Здесь, в «Сезоне мира», тема войны не просто входит в современный и, казалось бы, совершенно мирный сюжет картины, — она определяет его движение, судьбы персонажей — и не только сегодня, в сезон, когда происходит действие, но и на сезоны будущие, когда Драган вернется в Белград, когда все это станет прошлым, не переставая оставаться нынешним. Так возникает в югославском кинематографе нерасчленимое на эпохи единство отечественной истории, так возникает ощущение этой общей истории как личной биографии каждого из персонажей. Так возникает, другими словами, ощущение истории не с точки зрения консультанта-археолога, консультанта-этнографа, тщательно и придирчиво отмеряющего коэффициент достоверности того или иного интерьера, костюма, реквизита, лексикона, но как бы изнутри, с точки зрения современника всей истории нации, причем современника не тех событий, которые потрясли судьбы народов, стран и континентов, но, напротив, повседневности, будничности, естественной среды обитания человека во все времена.

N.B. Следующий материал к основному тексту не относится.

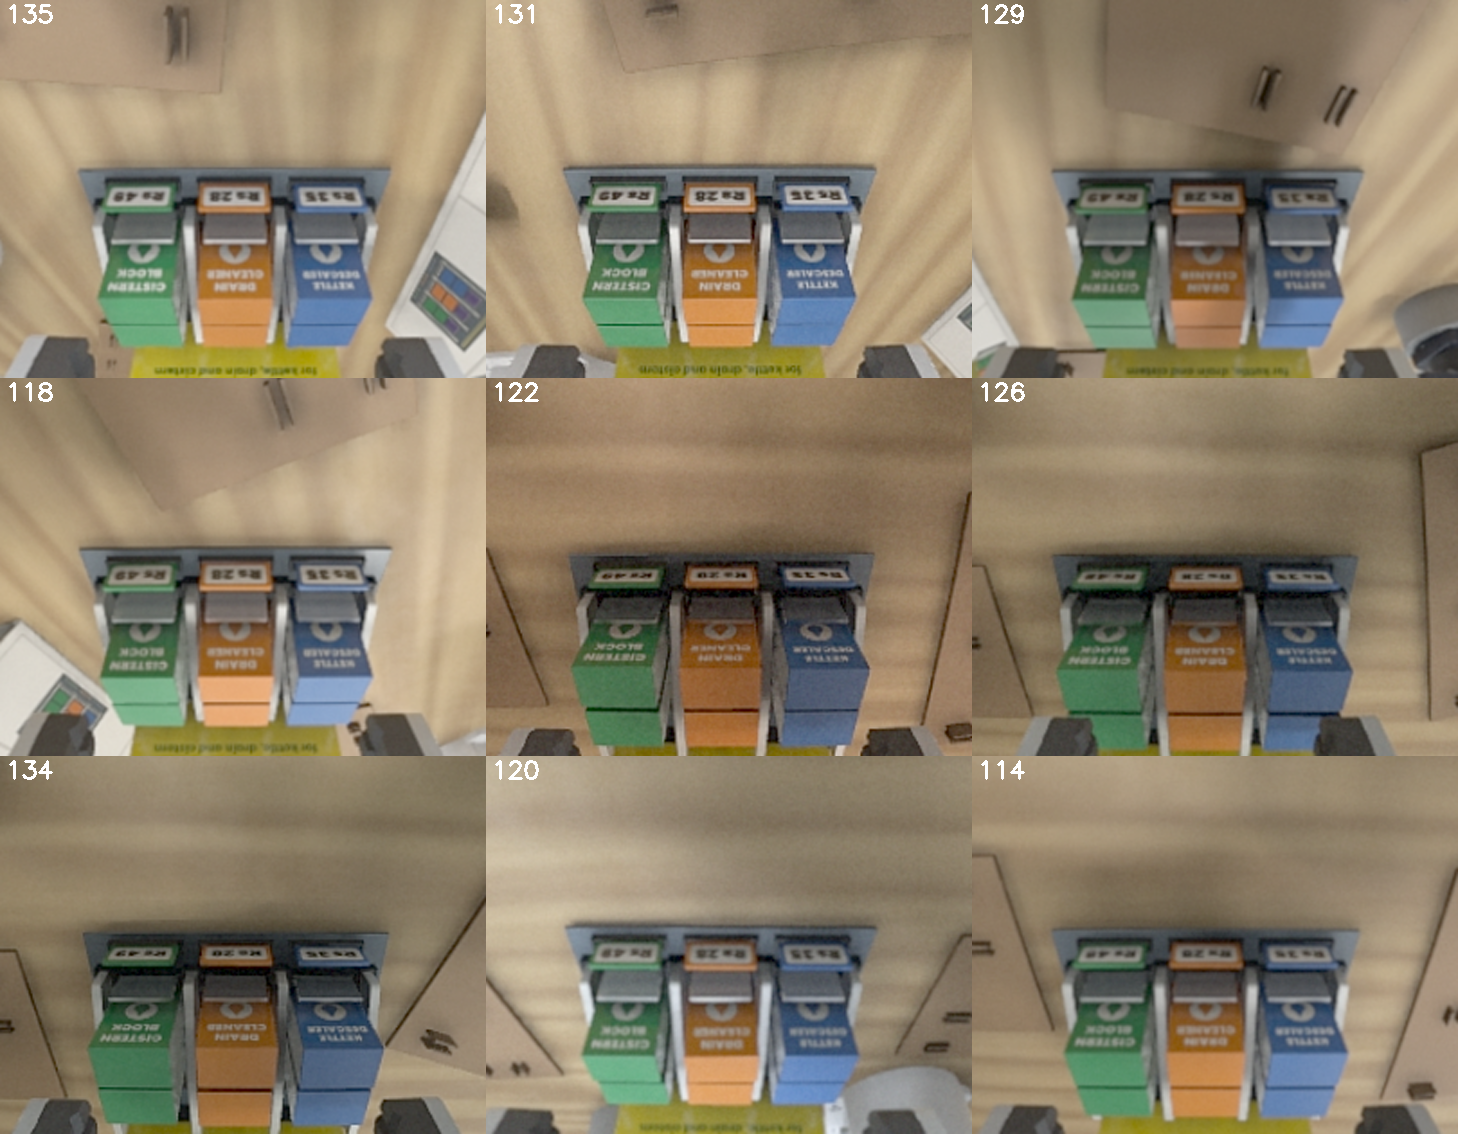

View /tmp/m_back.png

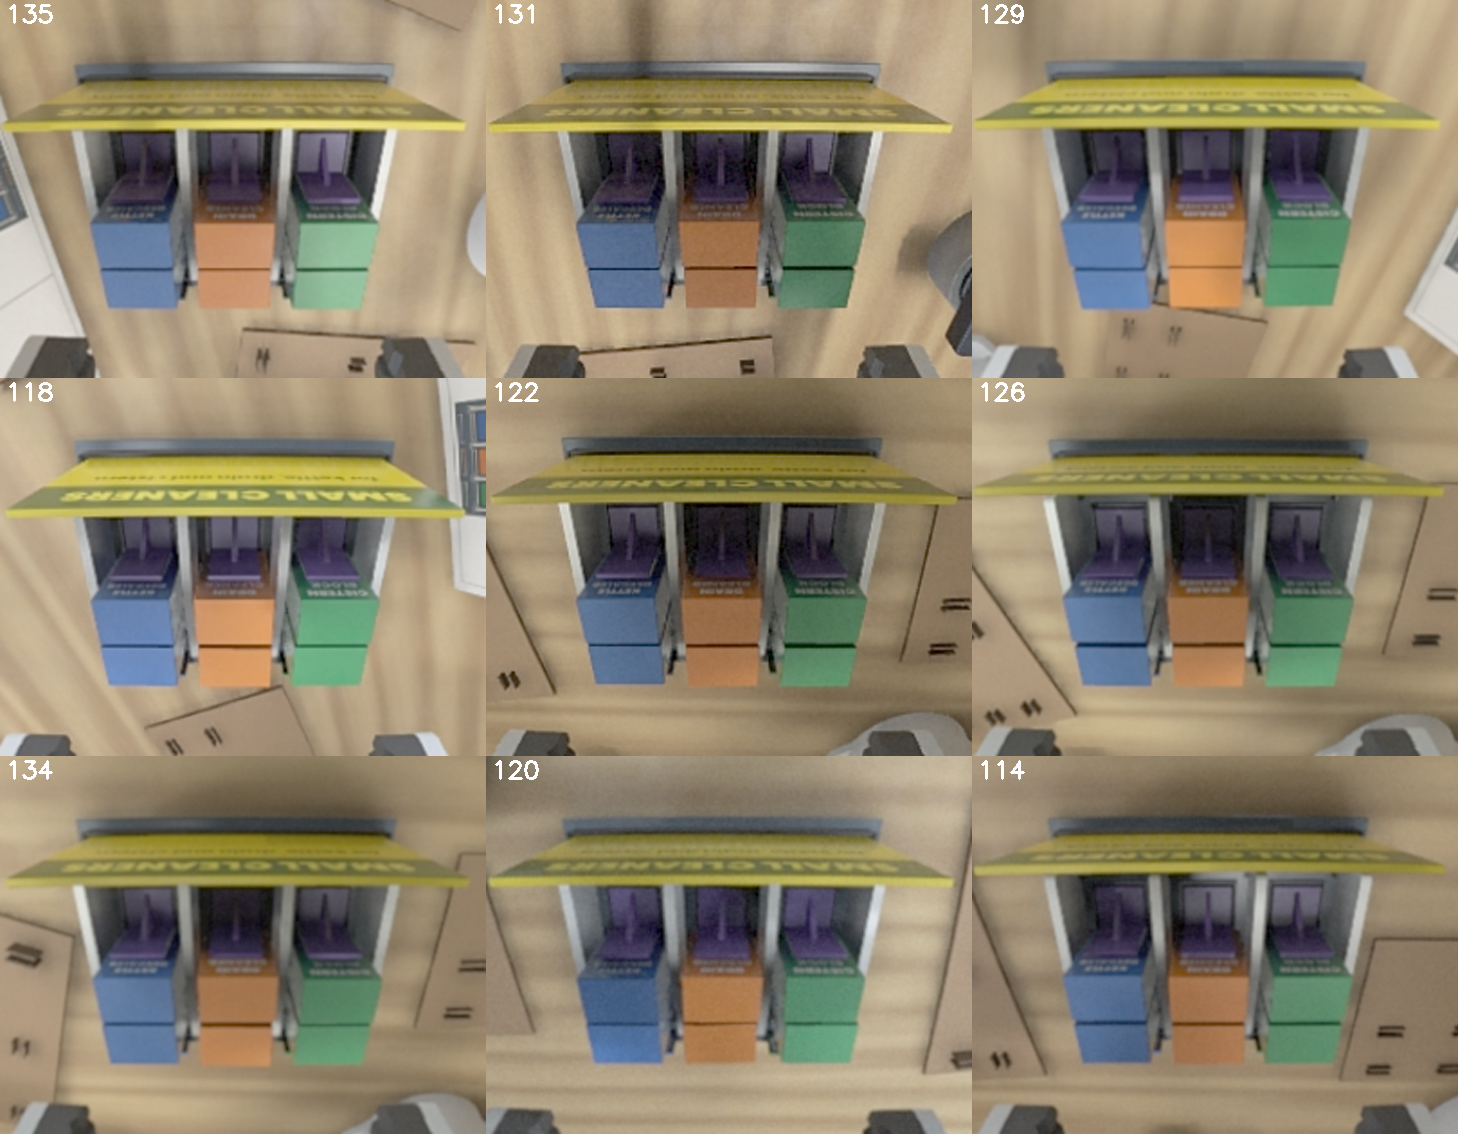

И не случайно так близки в этом плане художественные принципы «телевизионного поколения», вглядывавшегося в повседневную «историю современности», в археологию обыденной жизни, в существование «городских низов», и поиски режиссеров, обращавшихся с теми же нравственными, идейными, философскими вопросами к временам более или менее отдаленным, однако и здесь к истории с самой маленькой буквы, истории каждого из своих соотечественников, когда бы он ни жил на этой югославской земле, как бы она ни называлась в то или иное историческое мгновение.